PRIOR USER RIGHTS Prior user rights give the person who uses an
idea, but either never developed it or kept it a trade secret, the right to
infringe another's patent. While there is nothing illegal about trade secrets,
having a patent allows the owner to prevent infringement. Weakening our patent
system to allow for prior user rights not
only encourages trade secrets and stifles the dissemination of technology, but
devalues the property of the one who has gone to the trouble and expense of
obtaining the patent and disclosing it to the public. [FN32] V. BENEFITS OF STRINGENT PROTECTION It's not just money. It's our future and it
always has been. Americans have always placed a high value on this unique form
of property rights. A system to protect intellectual property was even written
into our Constitution. [FN33] This should be
no surprise considering that Benjamin Franklin, Thomas Jefferson, and so many
of our nation's founding fathers were, after all, technologists. They
recognized that for our vast and underdeveloped country to grow and for its
citizens to prosper, our nation needed both technology and freedom. [FN34] Our opportunity was to be limited only by our
imagination. The product of our intellect, however, would be protected by law.
America's strong patent laws have served to encourage investment and
technological research that has kept our country in the forefront of human
progress. [FN35] All of this was accomplished
because Americans were creating, or at least utilizing, the best technology
from steam engines and reapers to microprocessors. *271 Thomas Edison's invention of the
electric light bulb not only provided an alternative to gas and oil lamps, but
spawned an entire utility industry. His
motion picture and phonograph patents created a vast entertainment industry.
The transistor, integrated circuit, and microprocessor made possible a
multi-billion dollar electronics industry. Millions of Americans owe their jobs
and prosperity to industries created by America's innovators. The
competitiveness of our country is tied to our ability to take the lead
technologically. Today, for example, while other countries are
trailing in biotechnology development, America's biotechnology companies are in
the forefront of this historic leap. [FN36]

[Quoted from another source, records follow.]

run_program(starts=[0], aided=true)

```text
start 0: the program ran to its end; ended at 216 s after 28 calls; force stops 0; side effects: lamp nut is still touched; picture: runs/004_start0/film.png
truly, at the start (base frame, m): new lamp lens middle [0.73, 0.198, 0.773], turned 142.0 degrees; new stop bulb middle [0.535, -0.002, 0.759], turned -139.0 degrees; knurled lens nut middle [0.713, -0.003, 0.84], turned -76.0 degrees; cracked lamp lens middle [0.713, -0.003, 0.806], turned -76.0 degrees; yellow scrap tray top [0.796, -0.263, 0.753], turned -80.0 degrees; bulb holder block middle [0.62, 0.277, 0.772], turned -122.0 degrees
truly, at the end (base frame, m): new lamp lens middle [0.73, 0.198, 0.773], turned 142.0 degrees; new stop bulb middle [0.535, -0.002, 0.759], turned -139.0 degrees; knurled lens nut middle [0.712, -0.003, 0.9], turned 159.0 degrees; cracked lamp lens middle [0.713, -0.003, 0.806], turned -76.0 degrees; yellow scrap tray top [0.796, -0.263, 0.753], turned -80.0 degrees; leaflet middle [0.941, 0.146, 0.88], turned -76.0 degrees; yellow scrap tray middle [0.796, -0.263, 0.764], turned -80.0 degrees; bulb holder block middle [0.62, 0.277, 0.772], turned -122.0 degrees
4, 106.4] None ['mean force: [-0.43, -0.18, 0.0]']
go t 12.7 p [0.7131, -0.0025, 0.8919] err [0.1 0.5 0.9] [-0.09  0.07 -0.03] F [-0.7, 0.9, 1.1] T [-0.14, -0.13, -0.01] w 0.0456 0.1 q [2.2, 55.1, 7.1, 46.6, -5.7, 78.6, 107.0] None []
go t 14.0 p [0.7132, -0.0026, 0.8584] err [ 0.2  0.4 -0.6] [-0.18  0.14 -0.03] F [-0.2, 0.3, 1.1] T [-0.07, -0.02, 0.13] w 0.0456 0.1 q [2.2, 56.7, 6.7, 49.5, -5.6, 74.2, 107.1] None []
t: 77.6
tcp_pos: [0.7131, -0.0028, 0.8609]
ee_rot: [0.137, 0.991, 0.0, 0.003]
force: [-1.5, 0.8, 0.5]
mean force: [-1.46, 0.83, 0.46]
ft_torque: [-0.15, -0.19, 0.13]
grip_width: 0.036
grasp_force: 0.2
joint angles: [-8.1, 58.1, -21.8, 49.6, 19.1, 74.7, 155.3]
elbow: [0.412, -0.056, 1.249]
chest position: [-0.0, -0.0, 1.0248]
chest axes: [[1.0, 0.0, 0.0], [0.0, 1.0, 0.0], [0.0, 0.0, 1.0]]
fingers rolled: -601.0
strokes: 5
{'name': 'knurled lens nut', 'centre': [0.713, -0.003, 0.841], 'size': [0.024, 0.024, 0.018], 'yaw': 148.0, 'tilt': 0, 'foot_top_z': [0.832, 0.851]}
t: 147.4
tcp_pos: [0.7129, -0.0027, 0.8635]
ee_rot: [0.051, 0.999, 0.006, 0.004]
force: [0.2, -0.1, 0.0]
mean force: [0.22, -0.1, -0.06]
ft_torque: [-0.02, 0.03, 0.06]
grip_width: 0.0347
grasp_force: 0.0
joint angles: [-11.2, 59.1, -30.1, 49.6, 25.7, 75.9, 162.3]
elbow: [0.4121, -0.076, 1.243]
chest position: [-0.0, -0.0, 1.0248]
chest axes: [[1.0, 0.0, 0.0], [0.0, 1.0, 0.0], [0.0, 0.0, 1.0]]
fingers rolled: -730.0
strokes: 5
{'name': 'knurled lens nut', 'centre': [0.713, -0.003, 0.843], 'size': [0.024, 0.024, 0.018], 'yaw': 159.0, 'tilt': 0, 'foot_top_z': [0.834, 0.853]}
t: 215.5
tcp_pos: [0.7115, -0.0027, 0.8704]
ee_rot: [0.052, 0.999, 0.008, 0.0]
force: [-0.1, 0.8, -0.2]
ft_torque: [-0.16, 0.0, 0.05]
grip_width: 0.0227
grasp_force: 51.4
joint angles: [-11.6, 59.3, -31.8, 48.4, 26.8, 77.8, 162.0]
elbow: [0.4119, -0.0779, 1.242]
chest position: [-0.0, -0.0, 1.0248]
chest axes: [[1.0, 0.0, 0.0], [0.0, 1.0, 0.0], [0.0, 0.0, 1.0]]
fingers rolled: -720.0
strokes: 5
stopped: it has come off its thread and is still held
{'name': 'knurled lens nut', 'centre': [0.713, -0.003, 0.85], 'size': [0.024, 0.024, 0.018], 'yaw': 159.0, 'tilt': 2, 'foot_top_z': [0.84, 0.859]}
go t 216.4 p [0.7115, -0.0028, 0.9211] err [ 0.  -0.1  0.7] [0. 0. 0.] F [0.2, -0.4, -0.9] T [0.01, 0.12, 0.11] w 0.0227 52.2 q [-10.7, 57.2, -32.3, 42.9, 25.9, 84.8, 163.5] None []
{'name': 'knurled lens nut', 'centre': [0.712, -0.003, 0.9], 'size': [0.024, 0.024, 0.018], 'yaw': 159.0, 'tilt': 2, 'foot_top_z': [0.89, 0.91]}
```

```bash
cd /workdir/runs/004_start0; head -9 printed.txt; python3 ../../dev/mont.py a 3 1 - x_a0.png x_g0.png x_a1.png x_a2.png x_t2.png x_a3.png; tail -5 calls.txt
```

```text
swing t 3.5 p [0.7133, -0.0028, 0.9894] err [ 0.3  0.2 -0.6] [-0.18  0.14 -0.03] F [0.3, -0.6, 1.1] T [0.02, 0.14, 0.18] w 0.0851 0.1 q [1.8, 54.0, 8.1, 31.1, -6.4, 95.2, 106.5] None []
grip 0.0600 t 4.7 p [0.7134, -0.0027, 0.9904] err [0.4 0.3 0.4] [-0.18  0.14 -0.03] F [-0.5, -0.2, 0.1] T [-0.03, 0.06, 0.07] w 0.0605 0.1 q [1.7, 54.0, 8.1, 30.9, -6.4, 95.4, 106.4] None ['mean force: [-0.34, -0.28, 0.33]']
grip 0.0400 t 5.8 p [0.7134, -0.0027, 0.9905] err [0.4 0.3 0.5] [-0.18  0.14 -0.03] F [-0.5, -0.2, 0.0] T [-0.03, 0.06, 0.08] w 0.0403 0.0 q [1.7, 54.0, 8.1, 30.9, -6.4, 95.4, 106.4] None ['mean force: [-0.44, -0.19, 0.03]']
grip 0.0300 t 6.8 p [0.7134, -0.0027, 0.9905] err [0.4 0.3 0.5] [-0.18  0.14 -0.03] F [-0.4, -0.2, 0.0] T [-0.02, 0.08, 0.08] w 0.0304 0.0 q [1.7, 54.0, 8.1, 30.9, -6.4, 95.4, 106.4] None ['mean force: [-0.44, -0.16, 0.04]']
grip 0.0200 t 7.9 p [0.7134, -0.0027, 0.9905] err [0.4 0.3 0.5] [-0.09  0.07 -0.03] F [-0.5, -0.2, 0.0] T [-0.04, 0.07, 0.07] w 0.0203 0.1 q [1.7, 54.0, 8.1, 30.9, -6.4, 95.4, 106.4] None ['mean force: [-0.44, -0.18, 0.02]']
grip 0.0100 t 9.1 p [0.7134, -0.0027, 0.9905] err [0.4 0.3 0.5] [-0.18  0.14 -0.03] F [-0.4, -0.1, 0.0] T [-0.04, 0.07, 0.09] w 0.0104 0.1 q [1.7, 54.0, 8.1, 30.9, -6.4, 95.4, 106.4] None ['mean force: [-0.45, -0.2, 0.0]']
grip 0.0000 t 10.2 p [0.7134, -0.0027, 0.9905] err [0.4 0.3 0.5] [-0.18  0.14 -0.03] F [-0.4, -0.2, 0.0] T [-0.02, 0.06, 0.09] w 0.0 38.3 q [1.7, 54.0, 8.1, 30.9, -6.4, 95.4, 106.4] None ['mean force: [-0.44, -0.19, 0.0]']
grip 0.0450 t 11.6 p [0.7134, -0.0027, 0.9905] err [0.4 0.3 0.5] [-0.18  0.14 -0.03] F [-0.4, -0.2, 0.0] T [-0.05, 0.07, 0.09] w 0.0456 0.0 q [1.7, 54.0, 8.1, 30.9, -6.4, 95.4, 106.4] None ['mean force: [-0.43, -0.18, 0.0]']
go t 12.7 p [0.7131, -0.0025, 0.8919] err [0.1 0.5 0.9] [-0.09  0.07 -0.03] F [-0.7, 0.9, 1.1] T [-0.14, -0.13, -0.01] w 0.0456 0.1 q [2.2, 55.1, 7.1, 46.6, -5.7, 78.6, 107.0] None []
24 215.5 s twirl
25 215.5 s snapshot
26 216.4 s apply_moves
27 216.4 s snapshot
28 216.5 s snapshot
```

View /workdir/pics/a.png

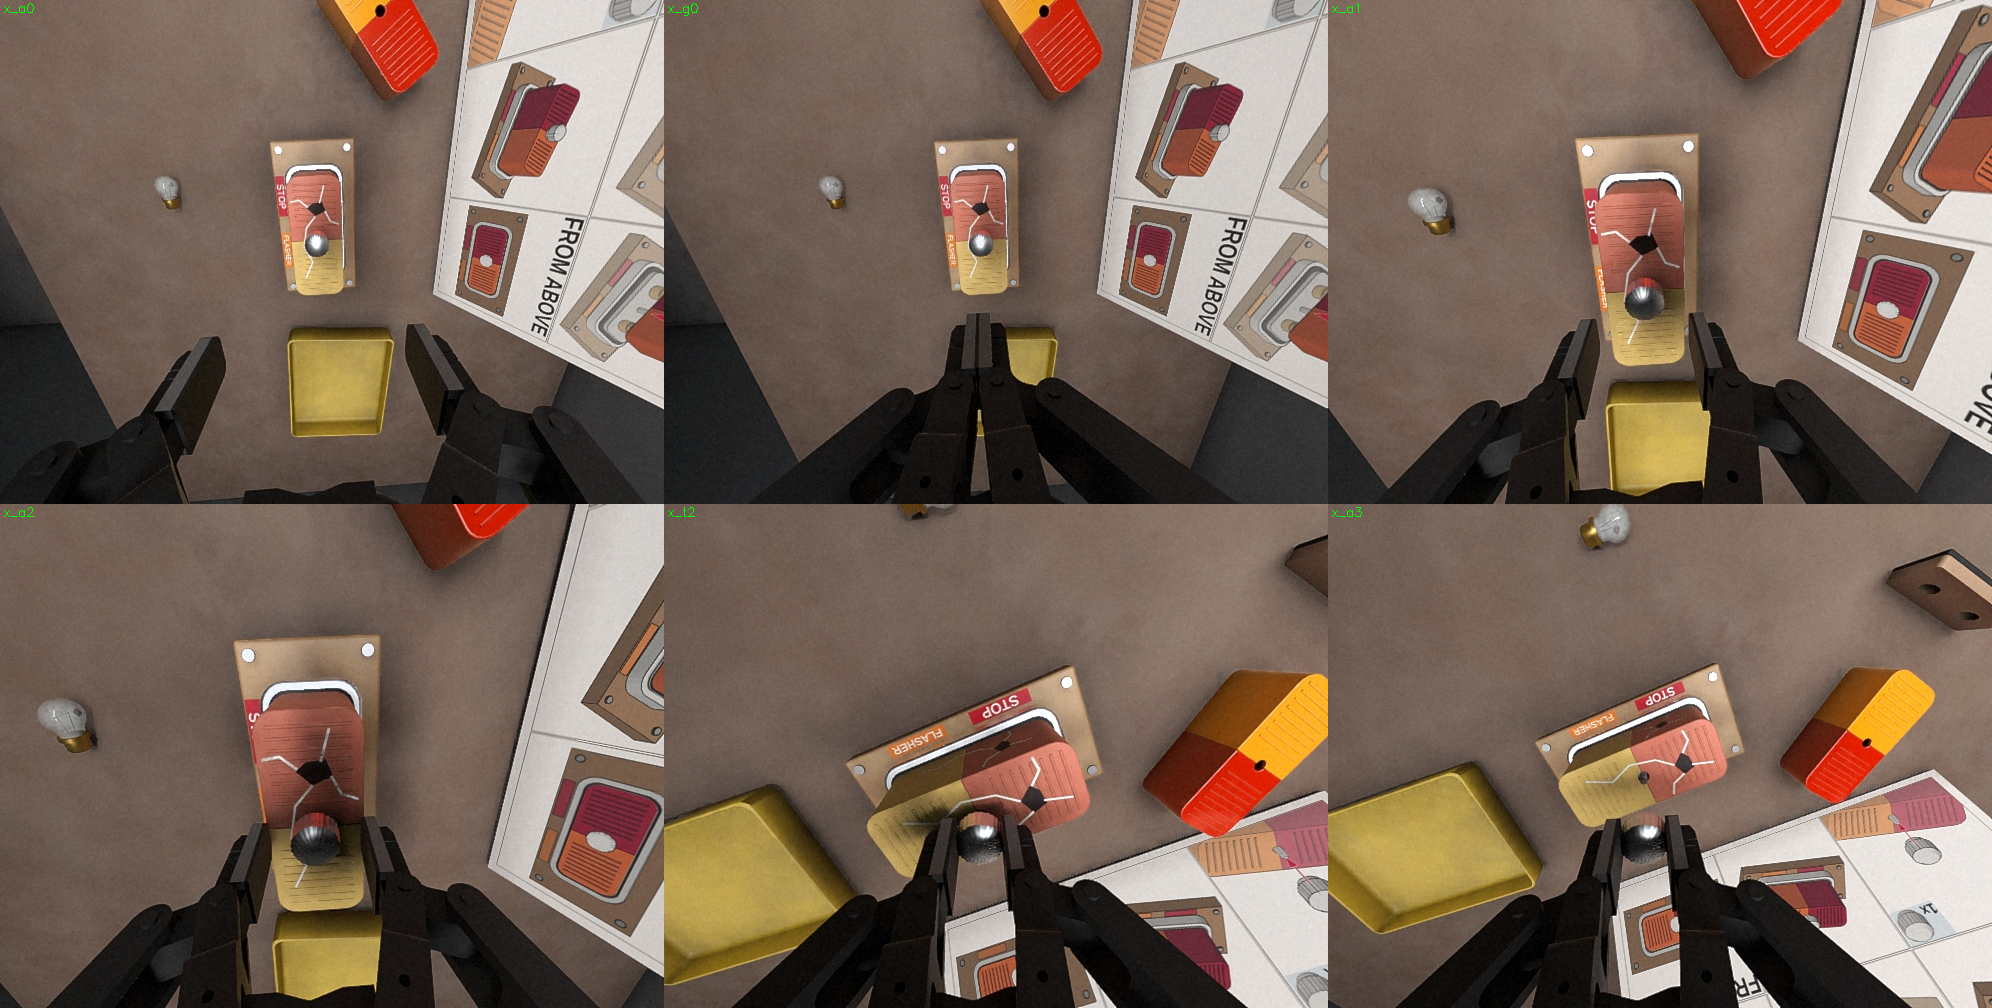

Biotechnology is, after all, an American creation, financed by private American
capital and brought to market by Americans. The German government tried to
develop a biotechnology industry but failed, turning instead to American
technology. [FN37] Given the German result and
similar experiences in the rest of Europe and Japan, government subsidization
of industry startups has had dubious success. Many argue that in this fast-moving
technological age where product life cycles may be a matter of months or a few
years, the traditional patent system is obsolete. [FN38]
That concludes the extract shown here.